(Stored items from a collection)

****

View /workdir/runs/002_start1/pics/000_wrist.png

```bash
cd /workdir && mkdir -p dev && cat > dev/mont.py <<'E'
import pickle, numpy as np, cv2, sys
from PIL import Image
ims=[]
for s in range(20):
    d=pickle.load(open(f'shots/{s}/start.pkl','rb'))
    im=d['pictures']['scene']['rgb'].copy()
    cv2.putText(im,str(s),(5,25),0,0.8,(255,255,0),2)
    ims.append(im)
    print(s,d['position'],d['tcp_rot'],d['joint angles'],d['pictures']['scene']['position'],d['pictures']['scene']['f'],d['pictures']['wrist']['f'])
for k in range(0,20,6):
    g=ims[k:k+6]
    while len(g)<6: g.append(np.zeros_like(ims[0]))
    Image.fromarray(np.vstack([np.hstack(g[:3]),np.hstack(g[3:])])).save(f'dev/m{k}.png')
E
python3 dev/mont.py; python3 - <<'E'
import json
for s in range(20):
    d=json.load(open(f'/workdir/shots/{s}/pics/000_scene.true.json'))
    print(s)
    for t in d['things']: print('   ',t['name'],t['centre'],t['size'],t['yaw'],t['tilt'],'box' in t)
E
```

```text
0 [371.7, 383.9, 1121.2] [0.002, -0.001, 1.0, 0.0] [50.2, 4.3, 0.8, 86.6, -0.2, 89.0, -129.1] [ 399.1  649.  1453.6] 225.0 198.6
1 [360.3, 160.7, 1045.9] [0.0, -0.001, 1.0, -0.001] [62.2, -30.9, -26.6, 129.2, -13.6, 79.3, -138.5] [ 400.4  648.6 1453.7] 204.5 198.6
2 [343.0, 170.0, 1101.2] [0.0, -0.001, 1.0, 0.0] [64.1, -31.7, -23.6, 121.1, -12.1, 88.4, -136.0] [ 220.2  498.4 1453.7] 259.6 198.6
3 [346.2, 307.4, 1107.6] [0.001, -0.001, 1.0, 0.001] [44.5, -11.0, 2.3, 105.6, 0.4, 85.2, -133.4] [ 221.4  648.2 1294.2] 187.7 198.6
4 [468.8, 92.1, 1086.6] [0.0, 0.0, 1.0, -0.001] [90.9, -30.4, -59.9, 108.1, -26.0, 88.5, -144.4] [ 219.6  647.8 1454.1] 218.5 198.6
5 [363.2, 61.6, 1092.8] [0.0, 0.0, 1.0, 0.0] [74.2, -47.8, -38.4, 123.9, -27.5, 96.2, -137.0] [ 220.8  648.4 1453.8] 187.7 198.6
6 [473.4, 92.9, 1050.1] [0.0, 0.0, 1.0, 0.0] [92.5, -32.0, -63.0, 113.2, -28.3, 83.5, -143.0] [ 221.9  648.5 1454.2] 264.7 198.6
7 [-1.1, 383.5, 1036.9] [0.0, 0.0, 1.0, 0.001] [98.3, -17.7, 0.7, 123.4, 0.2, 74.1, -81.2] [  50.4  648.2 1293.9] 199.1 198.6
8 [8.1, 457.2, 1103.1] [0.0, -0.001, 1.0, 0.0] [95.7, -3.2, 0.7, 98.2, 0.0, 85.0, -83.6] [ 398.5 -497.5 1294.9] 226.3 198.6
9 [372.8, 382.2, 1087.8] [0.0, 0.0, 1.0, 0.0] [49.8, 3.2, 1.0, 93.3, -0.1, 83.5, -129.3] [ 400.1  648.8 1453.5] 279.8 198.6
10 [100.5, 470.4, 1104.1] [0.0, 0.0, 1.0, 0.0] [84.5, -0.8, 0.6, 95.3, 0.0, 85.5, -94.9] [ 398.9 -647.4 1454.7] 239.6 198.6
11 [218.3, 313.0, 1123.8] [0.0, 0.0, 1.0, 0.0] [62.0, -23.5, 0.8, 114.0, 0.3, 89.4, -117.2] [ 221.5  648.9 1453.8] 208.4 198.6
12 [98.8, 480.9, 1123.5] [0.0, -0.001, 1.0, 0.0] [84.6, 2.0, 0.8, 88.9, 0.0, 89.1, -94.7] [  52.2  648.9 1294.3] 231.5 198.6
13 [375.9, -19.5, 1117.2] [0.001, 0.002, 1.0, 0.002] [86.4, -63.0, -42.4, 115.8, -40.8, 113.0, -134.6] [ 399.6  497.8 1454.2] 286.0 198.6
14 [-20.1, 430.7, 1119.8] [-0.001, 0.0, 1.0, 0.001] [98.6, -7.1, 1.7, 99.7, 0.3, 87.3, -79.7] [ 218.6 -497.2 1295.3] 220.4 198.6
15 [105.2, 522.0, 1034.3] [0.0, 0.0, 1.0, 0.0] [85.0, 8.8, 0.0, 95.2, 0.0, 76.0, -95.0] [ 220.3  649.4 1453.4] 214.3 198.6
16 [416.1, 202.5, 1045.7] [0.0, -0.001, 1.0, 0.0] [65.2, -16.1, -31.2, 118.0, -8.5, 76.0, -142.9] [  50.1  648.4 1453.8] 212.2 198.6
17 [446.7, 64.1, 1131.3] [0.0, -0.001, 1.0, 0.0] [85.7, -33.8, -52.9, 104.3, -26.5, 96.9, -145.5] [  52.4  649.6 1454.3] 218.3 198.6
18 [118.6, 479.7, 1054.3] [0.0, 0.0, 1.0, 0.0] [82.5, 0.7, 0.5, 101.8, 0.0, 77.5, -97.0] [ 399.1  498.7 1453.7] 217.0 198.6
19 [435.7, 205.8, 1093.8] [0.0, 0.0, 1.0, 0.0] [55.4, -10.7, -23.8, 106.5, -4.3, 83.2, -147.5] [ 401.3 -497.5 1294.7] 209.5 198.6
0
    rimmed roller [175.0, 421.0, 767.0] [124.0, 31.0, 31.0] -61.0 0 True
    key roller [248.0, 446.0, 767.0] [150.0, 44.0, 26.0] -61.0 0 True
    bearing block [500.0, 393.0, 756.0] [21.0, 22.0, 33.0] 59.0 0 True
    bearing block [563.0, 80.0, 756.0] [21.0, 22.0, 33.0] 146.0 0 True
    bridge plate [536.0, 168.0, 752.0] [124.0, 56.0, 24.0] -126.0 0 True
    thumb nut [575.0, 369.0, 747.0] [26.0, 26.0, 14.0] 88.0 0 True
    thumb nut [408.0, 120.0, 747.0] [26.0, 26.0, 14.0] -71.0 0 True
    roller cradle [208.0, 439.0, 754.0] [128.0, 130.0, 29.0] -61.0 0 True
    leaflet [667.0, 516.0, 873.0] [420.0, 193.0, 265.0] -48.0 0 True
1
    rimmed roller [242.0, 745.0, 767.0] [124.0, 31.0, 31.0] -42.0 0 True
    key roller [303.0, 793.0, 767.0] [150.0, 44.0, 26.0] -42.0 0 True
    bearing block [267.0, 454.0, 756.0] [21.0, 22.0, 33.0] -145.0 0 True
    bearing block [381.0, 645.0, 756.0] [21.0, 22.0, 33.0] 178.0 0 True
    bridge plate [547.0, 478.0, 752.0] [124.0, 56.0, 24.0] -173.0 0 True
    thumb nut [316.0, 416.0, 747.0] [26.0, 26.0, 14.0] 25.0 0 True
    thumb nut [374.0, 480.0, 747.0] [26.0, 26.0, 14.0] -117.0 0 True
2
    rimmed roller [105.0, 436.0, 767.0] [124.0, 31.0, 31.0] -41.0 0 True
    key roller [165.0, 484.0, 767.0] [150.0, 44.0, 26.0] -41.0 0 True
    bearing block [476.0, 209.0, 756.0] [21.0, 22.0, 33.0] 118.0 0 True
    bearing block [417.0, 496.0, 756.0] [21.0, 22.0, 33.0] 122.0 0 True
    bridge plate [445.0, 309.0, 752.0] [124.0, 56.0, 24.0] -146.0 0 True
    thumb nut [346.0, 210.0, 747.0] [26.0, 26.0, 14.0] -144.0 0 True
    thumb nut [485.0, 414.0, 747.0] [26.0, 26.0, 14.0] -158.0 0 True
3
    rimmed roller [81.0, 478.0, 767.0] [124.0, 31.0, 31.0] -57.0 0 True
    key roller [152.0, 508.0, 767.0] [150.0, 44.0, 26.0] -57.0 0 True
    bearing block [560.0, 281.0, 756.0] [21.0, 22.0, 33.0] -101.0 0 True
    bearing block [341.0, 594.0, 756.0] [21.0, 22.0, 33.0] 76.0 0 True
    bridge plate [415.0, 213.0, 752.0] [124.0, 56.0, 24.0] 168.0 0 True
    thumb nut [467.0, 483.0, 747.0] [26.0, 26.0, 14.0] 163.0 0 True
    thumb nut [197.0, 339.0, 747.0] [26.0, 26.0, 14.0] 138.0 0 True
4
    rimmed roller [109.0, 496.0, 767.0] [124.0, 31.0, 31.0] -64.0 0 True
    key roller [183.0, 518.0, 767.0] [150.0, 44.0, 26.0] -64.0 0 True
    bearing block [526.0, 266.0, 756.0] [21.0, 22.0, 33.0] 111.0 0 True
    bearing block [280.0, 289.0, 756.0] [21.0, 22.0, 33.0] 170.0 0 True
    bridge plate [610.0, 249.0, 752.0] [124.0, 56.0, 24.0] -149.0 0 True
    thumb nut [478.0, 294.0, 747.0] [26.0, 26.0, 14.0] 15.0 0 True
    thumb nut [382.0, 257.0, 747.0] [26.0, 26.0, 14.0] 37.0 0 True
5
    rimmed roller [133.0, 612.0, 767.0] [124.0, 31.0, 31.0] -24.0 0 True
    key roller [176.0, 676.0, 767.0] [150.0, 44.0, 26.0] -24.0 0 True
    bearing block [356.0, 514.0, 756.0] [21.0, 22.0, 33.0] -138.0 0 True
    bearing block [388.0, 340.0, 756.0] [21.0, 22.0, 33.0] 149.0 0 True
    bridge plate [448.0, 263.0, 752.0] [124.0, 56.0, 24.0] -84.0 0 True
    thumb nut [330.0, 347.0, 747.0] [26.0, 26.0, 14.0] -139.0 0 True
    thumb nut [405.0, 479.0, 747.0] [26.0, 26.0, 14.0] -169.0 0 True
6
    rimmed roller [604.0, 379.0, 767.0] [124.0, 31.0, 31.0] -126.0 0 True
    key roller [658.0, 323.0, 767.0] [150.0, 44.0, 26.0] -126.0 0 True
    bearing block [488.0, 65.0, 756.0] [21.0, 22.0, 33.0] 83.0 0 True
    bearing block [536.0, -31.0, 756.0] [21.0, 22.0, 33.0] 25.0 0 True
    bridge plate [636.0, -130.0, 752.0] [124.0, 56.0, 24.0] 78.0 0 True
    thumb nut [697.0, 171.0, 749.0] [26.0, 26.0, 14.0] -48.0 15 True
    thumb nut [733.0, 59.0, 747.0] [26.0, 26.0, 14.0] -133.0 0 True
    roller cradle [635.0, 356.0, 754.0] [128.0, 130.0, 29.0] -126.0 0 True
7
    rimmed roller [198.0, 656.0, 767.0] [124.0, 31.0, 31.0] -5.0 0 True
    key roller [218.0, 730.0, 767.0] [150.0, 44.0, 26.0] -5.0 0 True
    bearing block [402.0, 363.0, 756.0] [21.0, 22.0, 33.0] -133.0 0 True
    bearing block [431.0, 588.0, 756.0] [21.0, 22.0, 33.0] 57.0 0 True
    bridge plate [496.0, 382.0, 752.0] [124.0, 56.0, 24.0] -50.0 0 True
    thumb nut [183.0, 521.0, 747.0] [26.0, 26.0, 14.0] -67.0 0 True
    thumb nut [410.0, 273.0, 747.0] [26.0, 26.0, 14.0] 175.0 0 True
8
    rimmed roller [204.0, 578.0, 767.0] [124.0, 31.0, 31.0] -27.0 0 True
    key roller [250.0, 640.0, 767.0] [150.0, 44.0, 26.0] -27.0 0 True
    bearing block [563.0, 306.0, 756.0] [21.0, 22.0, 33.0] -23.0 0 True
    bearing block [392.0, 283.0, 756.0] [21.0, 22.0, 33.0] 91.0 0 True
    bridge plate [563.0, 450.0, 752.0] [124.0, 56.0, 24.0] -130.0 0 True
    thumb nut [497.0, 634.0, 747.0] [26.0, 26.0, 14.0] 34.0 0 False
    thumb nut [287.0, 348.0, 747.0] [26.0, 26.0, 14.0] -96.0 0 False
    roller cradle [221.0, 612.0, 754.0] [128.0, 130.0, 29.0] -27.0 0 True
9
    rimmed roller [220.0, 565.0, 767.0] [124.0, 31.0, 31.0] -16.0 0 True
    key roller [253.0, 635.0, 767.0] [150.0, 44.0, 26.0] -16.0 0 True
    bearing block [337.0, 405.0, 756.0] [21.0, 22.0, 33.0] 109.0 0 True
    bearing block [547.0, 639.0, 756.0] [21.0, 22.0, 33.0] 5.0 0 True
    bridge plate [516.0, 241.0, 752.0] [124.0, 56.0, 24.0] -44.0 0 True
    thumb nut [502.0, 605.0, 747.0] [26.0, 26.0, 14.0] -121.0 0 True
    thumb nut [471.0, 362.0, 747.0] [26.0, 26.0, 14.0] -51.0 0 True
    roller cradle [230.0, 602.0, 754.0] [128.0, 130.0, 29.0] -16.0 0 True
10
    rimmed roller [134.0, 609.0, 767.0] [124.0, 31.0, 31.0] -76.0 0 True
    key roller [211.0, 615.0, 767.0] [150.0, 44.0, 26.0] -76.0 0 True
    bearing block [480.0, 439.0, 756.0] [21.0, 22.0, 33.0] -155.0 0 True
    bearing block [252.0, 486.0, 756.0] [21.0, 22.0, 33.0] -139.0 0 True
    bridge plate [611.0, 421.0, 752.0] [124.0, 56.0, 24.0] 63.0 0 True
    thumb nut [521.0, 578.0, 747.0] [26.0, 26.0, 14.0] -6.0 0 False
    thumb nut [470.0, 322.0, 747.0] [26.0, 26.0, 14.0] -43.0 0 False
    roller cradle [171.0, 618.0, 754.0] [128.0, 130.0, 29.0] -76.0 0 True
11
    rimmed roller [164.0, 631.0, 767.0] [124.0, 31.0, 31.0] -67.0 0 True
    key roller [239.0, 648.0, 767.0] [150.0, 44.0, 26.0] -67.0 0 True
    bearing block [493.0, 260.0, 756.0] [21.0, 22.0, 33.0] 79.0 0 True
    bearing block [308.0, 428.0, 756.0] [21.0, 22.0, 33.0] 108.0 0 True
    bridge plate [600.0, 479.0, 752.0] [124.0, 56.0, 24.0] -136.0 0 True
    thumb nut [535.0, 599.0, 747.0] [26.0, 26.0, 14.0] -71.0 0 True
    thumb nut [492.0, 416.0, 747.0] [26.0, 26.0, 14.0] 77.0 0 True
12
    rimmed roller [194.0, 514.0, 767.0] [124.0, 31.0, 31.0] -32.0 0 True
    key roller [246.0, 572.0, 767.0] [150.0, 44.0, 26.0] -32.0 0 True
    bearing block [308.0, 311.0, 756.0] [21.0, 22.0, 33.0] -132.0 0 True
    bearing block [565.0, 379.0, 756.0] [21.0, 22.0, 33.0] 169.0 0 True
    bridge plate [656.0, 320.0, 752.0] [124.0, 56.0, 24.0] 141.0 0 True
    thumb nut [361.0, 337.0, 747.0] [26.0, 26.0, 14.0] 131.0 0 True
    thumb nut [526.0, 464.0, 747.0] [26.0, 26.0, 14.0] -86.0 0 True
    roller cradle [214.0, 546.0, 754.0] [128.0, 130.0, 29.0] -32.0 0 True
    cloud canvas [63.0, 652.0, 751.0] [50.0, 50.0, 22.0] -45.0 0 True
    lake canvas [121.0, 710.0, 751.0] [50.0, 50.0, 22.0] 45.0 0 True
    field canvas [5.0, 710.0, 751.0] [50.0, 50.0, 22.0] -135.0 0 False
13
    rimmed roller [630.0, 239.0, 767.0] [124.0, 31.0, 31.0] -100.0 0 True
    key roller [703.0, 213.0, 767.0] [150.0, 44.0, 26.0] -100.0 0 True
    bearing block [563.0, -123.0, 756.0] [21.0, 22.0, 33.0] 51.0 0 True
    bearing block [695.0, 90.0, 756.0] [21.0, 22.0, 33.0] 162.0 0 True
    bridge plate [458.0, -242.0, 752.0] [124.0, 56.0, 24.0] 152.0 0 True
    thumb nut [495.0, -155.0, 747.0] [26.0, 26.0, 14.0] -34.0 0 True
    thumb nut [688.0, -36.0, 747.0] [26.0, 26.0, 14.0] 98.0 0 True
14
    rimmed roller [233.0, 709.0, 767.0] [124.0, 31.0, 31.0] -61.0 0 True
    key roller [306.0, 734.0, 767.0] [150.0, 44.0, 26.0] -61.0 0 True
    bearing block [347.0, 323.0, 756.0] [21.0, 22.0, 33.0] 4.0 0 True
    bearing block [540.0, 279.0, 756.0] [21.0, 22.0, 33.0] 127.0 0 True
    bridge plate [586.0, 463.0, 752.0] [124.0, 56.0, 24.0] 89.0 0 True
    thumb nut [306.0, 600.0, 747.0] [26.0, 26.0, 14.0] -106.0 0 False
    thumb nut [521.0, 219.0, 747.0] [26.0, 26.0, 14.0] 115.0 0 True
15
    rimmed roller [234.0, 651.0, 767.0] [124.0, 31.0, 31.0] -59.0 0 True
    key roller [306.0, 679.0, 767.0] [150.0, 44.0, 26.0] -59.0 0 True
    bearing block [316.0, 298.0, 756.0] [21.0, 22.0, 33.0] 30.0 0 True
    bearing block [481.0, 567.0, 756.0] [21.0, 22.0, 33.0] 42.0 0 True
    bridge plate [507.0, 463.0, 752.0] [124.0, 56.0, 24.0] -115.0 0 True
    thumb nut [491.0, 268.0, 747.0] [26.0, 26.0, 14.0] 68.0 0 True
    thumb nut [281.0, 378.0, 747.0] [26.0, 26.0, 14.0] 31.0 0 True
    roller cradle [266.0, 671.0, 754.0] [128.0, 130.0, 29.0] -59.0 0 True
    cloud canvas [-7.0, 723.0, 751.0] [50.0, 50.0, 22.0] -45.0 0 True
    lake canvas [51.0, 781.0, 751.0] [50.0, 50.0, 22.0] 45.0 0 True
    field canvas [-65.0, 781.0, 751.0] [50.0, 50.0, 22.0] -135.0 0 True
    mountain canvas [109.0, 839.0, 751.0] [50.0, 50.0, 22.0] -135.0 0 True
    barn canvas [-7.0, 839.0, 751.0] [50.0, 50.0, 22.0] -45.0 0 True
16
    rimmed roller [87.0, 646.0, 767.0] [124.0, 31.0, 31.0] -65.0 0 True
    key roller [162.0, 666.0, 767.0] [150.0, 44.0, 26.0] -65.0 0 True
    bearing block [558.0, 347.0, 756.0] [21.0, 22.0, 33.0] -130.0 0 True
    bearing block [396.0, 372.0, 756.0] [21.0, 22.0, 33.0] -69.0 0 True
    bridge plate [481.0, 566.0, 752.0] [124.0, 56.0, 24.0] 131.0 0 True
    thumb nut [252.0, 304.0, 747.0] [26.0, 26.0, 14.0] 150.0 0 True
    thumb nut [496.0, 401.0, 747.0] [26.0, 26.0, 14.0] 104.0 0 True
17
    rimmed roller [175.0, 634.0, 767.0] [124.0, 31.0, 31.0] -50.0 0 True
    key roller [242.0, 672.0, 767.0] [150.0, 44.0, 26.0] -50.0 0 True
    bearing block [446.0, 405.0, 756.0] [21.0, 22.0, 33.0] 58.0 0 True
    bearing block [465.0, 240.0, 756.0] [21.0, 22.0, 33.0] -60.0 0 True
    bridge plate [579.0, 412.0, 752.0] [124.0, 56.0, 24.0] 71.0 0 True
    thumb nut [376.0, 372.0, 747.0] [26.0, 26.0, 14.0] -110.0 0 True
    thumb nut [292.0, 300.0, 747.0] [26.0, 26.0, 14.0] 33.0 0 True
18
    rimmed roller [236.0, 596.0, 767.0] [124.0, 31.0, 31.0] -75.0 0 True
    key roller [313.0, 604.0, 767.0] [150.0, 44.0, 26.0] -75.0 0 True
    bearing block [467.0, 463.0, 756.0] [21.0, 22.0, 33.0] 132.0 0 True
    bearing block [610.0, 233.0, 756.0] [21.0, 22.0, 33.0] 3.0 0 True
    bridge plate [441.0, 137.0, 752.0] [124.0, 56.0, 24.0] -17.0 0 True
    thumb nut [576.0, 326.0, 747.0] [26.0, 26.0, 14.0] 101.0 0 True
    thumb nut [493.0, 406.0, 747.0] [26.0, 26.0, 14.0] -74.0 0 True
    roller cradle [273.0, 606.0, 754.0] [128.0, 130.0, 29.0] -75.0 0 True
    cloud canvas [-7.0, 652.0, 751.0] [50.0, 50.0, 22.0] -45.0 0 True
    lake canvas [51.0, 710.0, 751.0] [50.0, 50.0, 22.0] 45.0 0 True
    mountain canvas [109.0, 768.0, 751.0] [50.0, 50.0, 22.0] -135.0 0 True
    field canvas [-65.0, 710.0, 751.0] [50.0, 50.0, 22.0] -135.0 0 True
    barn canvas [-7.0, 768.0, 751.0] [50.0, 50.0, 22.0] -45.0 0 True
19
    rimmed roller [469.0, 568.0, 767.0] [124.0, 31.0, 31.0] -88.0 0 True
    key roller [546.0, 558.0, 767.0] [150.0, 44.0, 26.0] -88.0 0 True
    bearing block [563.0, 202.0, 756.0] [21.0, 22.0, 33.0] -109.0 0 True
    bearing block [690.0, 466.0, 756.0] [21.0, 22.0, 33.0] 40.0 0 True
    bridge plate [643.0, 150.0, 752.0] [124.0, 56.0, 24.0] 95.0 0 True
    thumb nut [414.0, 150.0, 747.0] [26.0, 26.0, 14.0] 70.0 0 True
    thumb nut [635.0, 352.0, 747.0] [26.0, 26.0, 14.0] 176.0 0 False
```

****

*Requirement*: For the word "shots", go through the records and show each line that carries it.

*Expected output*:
    d=pickle.load(open(f'shots/{s}/start.pkl','rb'))
    d=json.load(open(f'/workdir/shots/{s}/pics/000_scene.true.json'))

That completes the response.